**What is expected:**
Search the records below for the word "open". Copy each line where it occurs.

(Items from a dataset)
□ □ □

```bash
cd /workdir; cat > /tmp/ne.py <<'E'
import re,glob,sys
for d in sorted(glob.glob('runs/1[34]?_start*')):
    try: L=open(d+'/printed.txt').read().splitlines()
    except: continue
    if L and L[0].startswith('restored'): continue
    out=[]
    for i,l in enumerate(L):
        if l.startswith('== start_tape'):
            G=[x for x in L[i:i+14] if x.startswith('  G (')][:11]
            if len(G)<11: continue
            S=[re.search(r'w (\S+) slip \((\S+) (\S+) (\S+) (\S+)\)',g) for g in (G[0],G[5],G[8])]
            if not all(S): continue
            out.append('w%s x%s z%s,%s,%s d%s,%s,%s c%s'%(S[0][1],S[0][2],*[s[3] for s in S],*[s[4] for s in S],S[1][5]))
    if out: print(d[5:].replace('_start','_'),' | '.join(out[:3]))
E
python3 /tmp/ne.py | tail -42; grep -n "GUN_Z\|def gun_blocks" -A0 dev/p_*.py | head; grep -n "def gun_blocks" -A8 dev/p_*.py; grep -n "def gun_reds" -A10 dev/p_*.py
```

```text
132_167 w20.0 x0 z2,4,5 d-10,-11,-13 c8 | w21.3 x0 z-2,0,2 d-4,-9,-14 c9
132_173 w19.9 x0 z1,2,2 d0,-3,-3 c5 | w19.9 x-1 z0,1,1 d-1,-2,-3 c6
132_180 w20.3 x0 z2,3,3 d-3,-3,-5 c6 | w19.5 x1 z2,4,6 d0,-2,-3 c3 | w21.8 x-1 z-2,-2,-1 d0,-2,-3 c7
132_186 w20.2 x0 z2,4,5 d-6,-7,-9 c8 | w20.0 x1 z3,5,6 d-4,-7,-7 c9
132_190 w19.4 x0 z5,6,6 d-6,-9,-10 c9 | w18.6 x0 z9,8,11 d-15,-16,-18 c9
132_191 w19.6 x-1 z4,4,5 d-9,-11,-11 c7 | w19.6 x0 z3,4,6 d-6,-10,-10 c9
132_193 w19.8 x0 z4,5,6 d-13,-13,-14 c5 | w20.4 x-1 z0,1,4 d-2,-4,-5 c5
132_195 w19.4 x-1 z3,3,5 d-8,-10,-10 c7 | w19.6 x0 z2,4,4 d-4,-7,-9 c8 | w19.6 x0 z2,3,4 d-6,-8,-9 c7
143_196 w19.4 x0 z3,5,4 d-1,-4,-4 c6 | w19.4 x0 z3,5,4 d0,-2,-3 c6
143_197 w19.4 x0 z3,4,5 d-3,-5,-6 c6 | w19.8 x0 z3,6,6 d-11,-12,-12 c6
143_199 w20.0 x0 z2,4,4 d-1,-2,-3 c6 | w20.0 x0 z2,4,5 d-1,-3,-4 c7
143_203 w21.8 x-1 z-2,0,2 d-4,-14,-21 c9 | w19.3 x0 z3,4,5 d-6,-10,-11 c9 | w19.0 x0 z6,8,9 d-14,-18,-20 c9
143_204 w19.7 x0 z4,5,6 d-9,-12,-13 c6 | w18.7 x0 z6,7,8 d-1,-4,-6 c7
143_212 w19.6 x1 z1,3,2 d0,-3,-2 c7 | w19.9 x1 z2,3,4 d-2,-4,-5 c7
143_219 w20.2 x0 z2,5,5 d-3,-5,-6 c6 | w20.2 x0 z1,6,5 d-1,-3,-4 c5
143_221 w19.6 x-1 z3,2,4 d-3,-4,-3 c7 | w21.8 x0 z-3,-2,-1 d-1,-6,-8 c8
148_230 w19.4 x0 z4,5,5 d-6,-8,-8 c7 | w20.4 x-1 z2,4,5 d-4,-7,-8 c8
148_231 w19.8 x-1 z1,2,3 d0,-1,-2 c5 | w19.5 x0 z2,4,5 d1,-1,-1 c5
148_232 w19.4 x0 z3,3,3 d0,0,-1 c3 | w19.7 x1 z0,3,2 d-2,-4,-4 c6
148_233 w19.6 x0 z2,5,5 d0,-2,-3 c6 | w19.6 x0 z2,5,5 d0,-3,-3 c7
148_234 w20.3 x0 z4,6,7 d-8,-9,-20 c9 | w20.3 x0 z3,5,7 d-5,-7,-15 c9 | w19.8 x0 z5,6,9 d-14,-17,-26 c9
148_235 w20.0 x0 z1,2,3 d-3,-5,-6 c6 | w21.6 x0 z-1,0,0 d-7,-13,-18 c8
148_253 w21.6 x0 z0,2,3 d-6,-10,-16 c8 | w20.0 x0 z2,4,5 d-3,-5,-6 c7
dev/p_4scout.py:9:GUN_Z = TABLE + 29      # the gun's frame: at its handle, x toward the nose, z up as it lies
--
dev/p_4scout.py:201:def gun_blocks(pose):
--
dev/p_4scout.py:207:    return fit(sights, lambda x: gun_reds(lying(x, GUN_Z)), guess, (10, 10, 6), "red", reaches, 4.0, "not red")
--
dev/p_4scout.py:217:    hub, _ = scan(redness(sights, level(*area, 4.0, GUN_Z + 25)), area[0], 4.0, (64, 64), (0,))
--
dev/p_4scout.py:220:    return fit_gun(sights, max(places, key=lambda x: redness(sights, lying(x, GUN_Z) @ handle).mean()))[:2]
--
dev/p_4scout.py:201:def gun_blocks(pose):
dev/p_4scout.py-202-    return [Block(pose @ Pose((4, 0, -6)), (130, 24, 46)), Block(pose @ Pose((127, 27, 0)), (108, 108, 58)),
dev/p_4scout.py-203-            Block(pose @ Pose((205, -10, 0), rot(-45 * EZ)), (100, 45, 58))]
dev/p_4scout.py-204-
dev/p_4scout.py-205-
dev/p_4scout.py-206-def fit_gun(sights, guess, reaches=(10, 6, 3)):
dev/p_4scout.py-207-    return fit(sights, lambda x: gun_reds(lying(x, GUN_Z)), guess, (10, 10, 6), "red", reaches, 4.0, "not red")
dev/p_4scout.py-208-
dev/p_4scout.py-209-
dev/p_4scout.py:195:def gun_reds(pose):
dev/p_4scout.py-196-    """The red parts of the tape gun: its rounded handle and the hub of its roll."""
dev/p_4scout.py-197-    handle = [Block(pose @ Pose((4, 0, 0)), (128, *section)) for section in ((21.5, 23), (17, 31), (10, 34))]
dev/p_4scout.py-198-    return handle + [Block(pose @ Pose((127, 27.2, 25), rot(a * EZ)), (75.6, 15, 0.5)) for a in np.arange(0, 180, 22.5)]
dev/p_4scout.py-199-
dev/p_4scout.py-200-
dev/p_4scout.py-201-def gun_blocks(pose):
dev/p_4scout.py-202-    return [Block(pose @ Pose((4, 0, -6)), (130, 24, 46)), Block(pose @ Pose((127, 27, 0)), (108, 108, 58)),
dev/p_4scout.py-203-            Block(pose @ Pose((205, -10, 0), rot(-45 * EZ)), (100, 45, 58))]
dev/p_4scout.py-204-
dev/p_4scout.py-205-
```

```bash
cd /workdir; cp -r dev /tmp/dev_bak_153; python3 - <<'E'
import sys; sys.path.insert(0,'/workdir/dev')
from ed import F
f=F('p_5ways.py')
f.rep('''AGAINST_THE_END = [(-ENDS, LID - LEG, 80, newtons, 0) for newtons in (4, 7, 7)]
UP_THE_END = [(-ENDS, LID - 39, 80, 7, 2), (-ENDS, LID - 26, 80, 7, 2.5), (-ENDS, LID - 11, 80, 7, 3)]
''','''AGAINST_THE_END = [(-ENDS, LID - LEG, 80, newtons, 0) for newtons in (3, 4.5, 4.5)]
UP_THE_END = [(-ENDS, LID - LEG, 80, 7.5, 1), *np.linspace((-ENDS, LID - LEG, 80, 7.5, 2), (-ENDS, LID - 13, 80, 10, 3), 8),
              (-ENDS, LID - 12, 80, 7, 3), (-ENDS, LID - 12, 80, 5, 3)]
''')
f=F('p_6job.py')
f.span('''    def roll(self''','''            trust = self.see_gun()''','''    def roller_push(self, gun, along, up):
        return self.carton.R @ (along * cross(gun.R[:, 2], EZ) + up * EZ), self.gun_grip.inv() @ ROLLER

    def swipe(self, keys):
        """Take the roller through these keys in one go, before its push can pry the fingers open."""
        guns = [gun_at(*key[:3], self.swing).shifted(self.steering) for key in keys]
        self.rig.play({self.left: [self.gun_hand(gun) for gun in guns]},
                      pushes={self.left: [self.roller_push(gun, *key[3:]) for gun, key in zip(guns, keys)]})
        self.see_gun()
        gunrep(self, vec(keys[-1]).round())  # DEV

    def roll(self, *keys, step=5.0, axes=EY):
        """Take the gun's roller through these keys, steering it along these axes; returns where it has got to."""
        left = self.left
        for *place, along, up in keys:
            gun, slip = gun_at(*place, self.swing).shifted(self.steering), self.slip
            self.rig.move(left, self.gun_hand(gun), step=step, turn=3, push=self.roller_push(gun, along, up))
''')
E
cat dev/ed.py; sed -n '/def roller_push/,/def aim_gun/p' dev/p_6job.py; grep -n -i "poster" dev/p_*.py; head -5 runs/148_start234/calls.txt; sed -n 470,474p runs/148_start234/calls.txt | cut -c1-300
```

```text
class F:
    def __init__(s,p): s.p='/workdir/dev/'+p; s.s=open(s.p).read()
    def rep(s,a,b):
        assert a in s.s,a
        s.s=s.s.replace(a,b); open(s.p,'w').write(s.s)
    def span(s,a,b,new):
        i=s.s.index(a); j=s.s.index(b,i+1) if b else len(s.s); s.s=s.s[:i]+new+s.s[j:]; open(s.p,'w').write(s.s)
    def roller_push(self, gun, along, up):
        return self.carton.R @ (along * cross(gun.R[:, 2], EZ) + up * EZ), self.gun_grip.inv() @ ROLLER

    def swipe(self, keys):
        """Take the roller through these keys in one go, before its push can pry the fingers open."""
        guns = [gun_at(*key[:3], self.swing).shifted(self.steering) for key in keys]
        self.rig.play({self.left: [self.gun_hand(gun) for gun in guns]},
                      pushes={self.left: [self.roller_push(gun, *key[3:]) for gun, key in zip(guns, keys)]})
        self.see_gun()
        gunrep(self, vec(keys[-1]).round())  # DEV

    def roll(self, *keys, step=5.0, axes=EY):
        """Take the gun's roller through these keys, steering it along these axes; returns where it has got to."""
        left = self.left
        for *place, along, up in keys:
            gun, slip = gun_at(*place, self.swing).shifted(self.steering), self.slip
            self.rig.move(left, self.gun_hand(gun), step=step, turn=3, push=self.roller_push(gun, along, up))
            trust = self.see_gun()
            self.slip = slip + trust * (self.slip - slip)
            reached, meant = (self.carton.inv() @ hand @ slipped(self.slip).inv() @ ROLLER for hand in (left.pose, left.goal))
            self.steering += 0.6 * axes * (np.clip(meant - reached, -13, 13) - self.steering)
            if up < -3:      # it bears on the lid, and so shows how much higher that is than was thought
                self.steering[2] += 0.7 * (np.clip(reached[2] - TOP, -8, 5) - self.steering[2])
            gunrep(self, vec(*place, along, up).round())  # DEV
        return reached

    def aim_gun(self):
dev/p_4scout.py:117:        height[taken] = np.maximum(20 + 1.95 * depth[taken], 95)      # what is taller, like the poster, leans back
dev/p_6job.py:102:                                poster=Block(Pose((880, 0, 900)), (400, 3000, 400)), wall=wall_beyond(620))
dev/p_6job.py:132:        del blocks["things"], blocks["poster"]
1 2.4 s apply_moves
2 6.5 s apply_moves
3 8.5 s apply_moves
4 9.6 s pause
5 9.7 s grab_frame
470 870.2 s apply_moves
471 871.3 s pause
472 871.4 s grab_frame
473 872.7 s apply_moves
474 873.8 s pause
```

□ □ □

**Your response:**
    try: L=open(d+'/printed.txt').read().splitlines()
        """Take the roller through these keys in one go, before its push can pry the fingers open."""
    def __init__(s,p): s.p='/workdir/dev/'+p; s.s=open(s.p).read()
        s.s=s.s.replace(a,b); open(s.p,'w').write(s.s)
        i=s.s.index(a); j=s.s.index(b,i+1) if b else len(s.s); s.s=s.s[:i]+new+s.s[j:]; open(s.p,'w').write(s.s)
        """Take the roller through these keys in one go, before its push can pry the fingers open."""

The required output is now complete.